Une dizaine d’années plus tard, une jeune Anglaise, Mme Gardner-Chloros, elle-même en contact dès sa petite enfance avec trois langues, l’anglais, le français et le grec, entreprit, tout en apprenant l’alsacien, l’étude des motivations de l’alternance entre alsacien et français et du choix de langue dans les relations sociales. Le terme de code-switching s’est imposé depuis dans ce domaine, quoique l’on rencontre aussi alternance des langues ou des codes ou encore alternance codique et processus transcodiques. L’étude du code-switching a pris un essor important au cours de la dernière décennie, en particulier aux États-Unis à la suite des travaux de S. Poplack, au Centre des Études Porto-Ricaines de New-York, et de la publication de son article « Sometimes I’ll start a sentence in Spanish y termino en espanol » (1980), et en Europe suite aux travaux de Georges Lüdi sur les parlers des migrants en Suisse. Actuellement, à l’initiative de Penelope Gardner-Chloros et du LADISIS (URA 668, CNRS), un programme s’est mis en place à la Fondation Européenne de la Science : « Scientific network on code-switching and language contact ».
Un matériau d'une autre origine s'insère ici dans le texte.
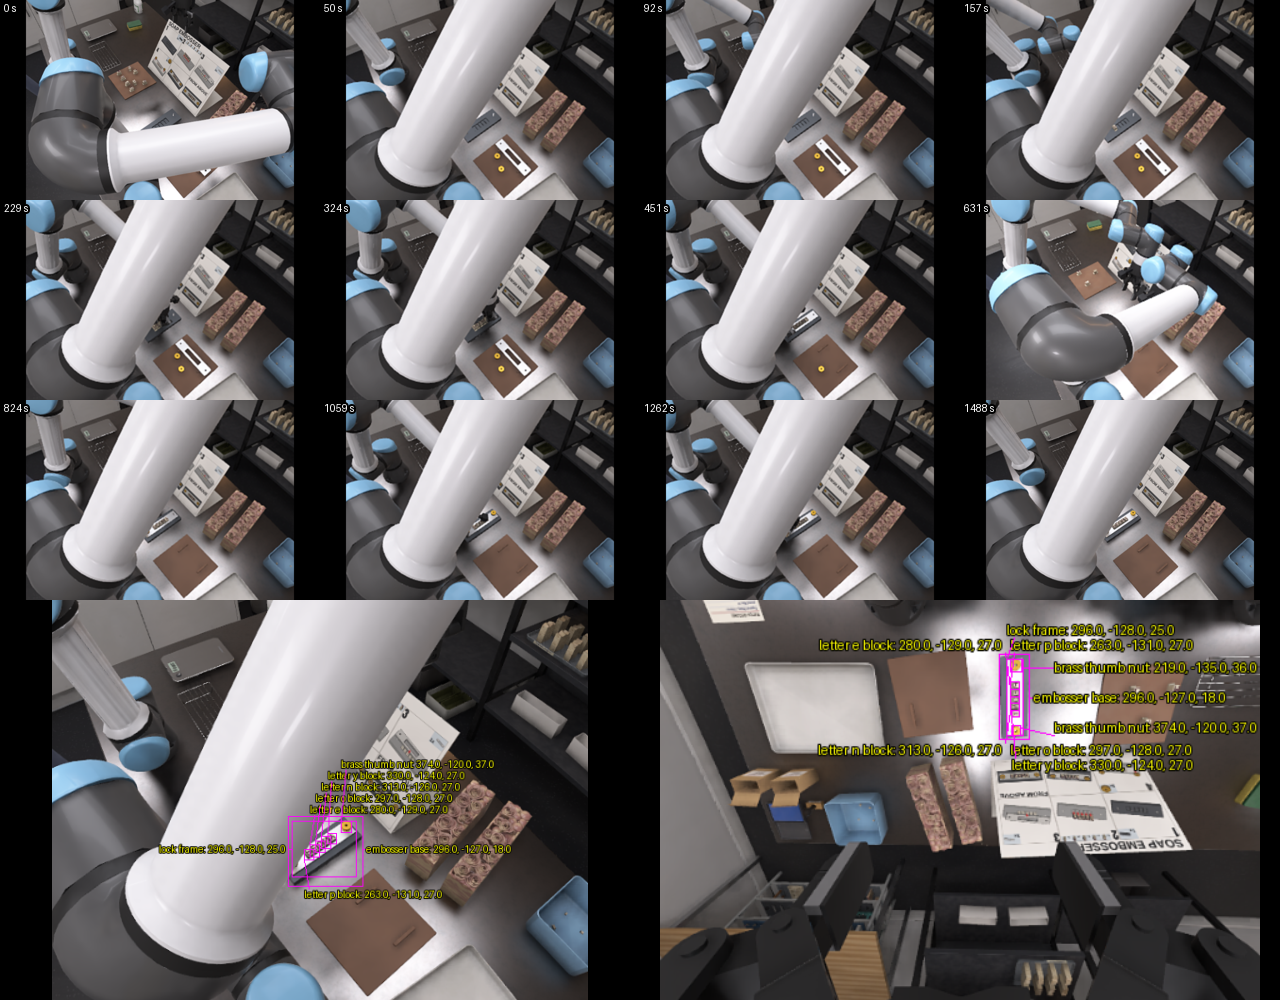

En 1981, au moment où P. Gardner-Chloros se met au travail, le parler mixte, la « meschung » est devenue courante dans le parler urbain en Alsace : dans les familles, dans nombre de situations professionnelles, bureaux des banques, administrations, assurances, entre artisans au travail, etc. P. Gardner-Chloros a donc défini trois entités, le français, l’alsacien et un parler mixte au sujet duquel il convenait de décider où il y avait emprunt et où alternance. En effet, si l’on décide qu’il y a emprunt, l’on décide du même coup que la langue qui emprunte se transforme par enrichissement de son lexique tout en restant identifiable en tant qu’idiome particulier : ainsi l’alsacien a emprunté au cours du temps quantité de mots du français tels que trottoir, porte-monnaie, bonjour, parapluie, parmi bien d’autres. Par contre, si l’on décide qu’il y a alternance, l’on décide du même coup qu’il y a interférence entre deux idiomes et que chaque séquence, quelle que soit sa longueur ou sa brièveté, est assignable à l’un des deux. L’embarras devient important chaque fois que l’on a à faire à un seul terme ou à un synthème : or, dans les six conversations de 45 mn à 1 h qu’elle avait enregistrées, P. Gardner-Chloros relève quelques 300 termes qui peuvent être soit des emprunts de l’alsacien au français, soit, dans quelques cas, du français à l’alsacien, soit des alternances lexicales, emploi de termes alsaciens en français, ou emploi de termes français en alsacien. P. Gardner-Chloros se livre donc à une enquête auprès de trois juges, alsaciennes dialectophones, Mme Marthe Philipp que beaucoup d’entre vous connaissent et moi-même en faisons partie. Quand un terme est catégorisé deux fois sur trois comme alternance, il est compté comme tel, autrement il est compté comme emprunt. Malgré cette licence, il n’y a que 37 % d’accord entre les trois juges.

 

J’ai donc repris cette enquête en sélectionnant dans la liste 40 termes qui, selon mon expérience, avaient des chances d’être reconnus comme alsaciens dans un contexte alsacien et 40 qui dans un tel contexte resteraient identifiés comme français. Mes juges sont six locuteurs dialectophones : trois de plus de 50 ans, trois de moins de 35 ans, tous urbains, parmi eux aucun linguiste. Les termes à juger sont tous contextualisés. Le résultat obtenu est celui que l’on attendait : là où dans l’enquête de P. Gardner-Chloros des termes comme d’ailleurs, locataire, à peu près, solde, savonnette, charcuterie, etc., ont été jugés comme des alternances lexicales, ils sont, en contexte alsacien et prononcés avec l’accent alsacien, jugés pouvoir appartenir à l’alsacien, la remarque étant faite que « dans une phrase en français savonnette est français » et « dans une phrase en alsacien savonnette est alsacien », l’emploi de certains termes français en alsacien est cependant considéré comme « du mauvais alsacien ». Les trois locuteurs plus âgés se distinguent par le fait que dans 70 % des cas, ils disposent spontanément du terme alsacien correspondant, ce qui n’est pas le cas des trois locuteurs plus jeunes qui ne mobilisent pas spontanément certains des termes en alsacien (un tiers à peu près), par ex. vitrine, consultation, courrier, etc.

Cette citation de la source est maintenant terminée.